Kieran Donaghy has predicted that Covid-19 will scupper the GAA's plan to complete the All-Ireland championships before Christmas.
The former Footballer of the Year believes that timeline is unrealistic in the context of how the coronavirus is now directly impacting on inter-county squads.
And he reckons delaying the business end of the All-Ireland would be far preferable to the "dangerous" alternative of ejecting counties badly affected by the virus.
Donaghy was speaking at Sky Sports' championship launch, on the same day that Fermanagh announced the suspension of all GAA activity, including county training, after a number of players returned positive tests.
"I wouldn't be going down the road of pulling teams out. To be honest, if you're asking me is the All-Ireland (football) final going to happen on the 19th of December, I don't think so," he ventured.
"This pandemic is serious. It's coming back at us. We are trying to control it. We're trying also to live our lives; we're trying to have some bit of enjoyment to look forward to every weekend.
"Really, in the cold light of day, and when you see even the news breaking out of Fermanagh, guys are going to be close contacts; guys are going to get it; guys are going to miss training … are they not going to be selected because they missed training?
"This championship is something where adaptability will have to be huge. I think players, management, even ourselves in Sky Sports, we might have to change a game, or a venue, or go somewhere else to cover a different game if a team gets it.
"Me saying that there's going to be an All-Ireland final on the 19th, I don't think it's realistic with where we are now.

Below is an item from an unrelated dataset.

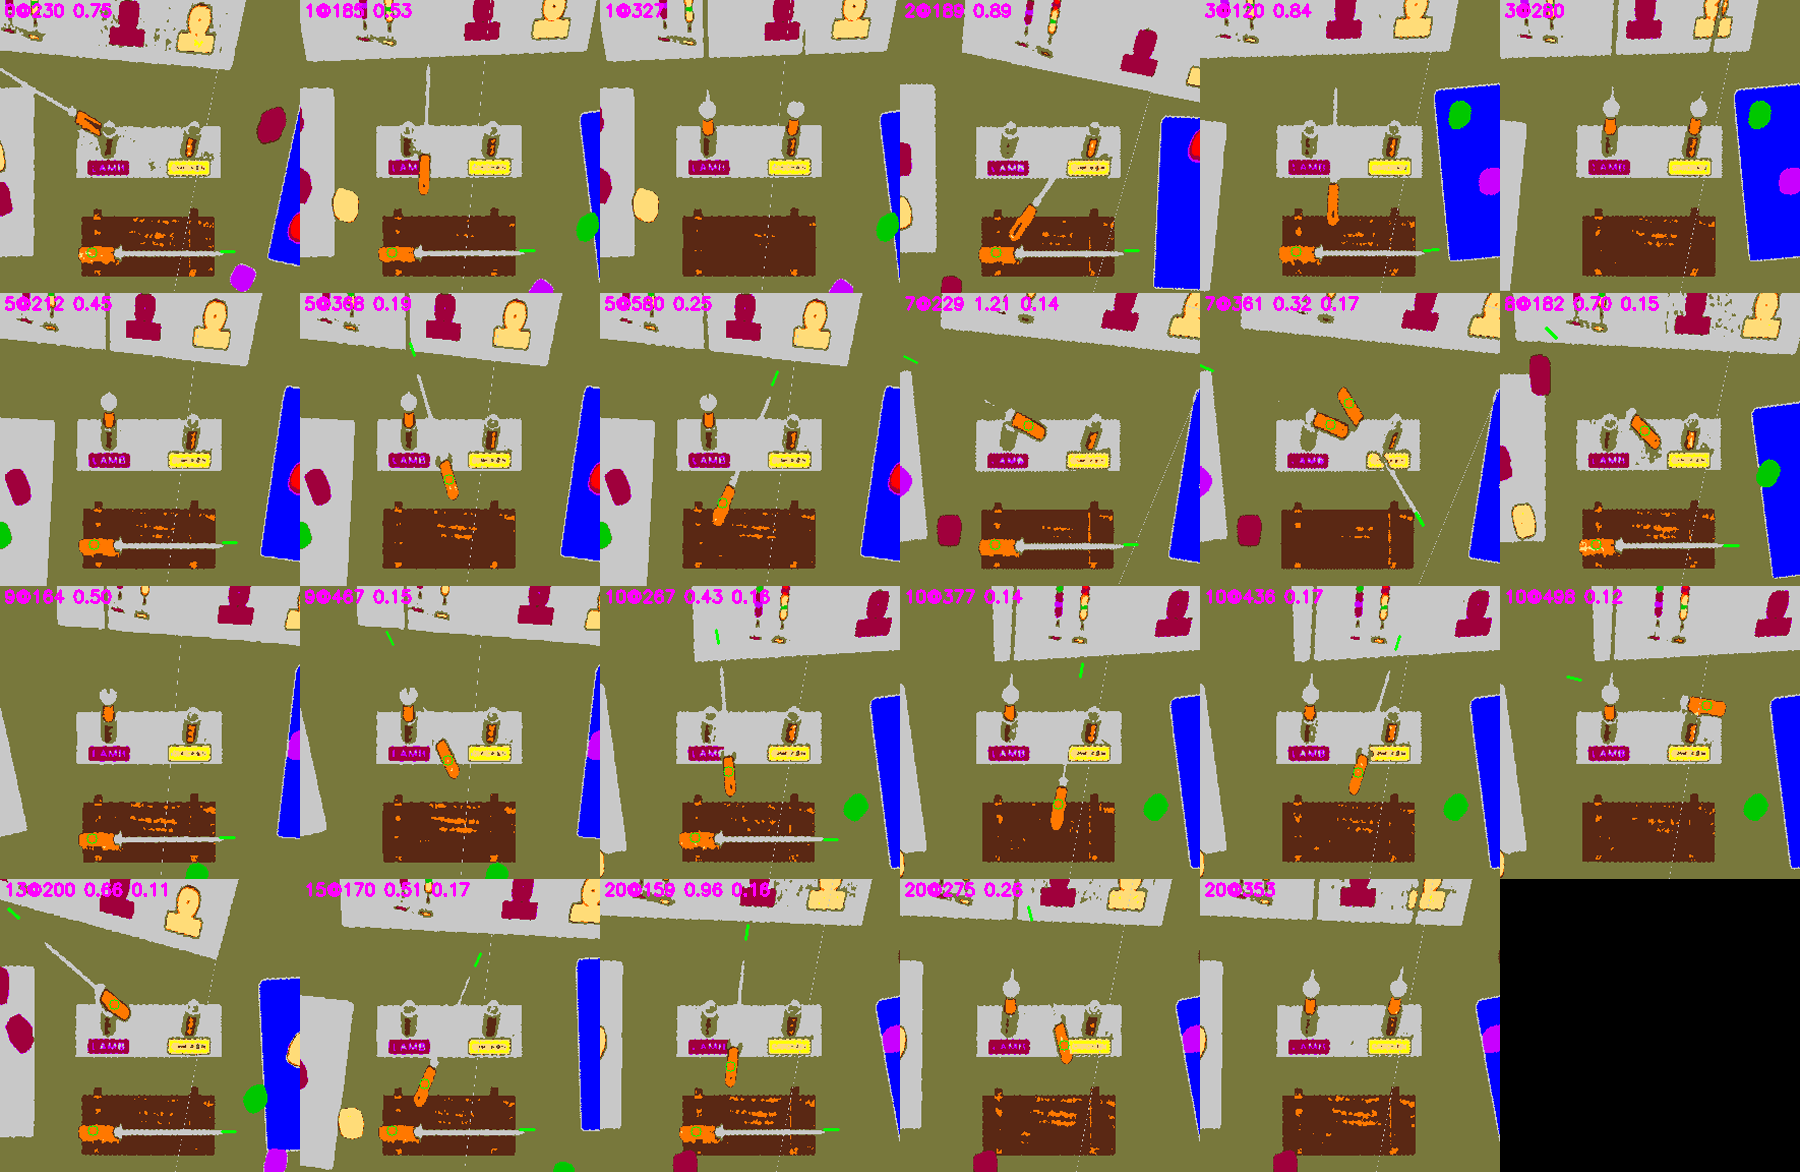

If a team has a case and they have to go quiet for two weeks while people get tested and people get cleared, etc, I think they should at least be allowed a week to build back up to a game.
"So, I think it's possible that you see games being put back by three weeks here and there, and everybody else will have to adapt to it and wait."
Donaghy argued that the other option - "throwing somebody out because someone in the team has it" - was a "dangerous way to go. What you have then is the possibility of a player hiding it, or not going to the manager, because every fella wants to win an All-Ireland medal.
"And if a fella is close to an All-Ireland medal, he could make a bad decision for the health and wellbeing of the players out there."
Meanwhile, against the backdrop of soaring case numbers, especially north of the border, fellow pundit Peter Canavan has urged the GAA to consider "rapid testing" of county panels.
This could include twice weekly testing if required, similar to that practised by professional sports. "If you are a parent of a lad who is going to be exposed to inter-county football, I think you would want that reassurance," the Tyrone great said.
"You take different elite sports, there are measurements and procedures in place to make sure that there is no spread of the virus or that anyone that has it is out of action right away. I know there is quite a bit of expense involved in that but that should be available to all county squads. And there should be temperature checks going into training."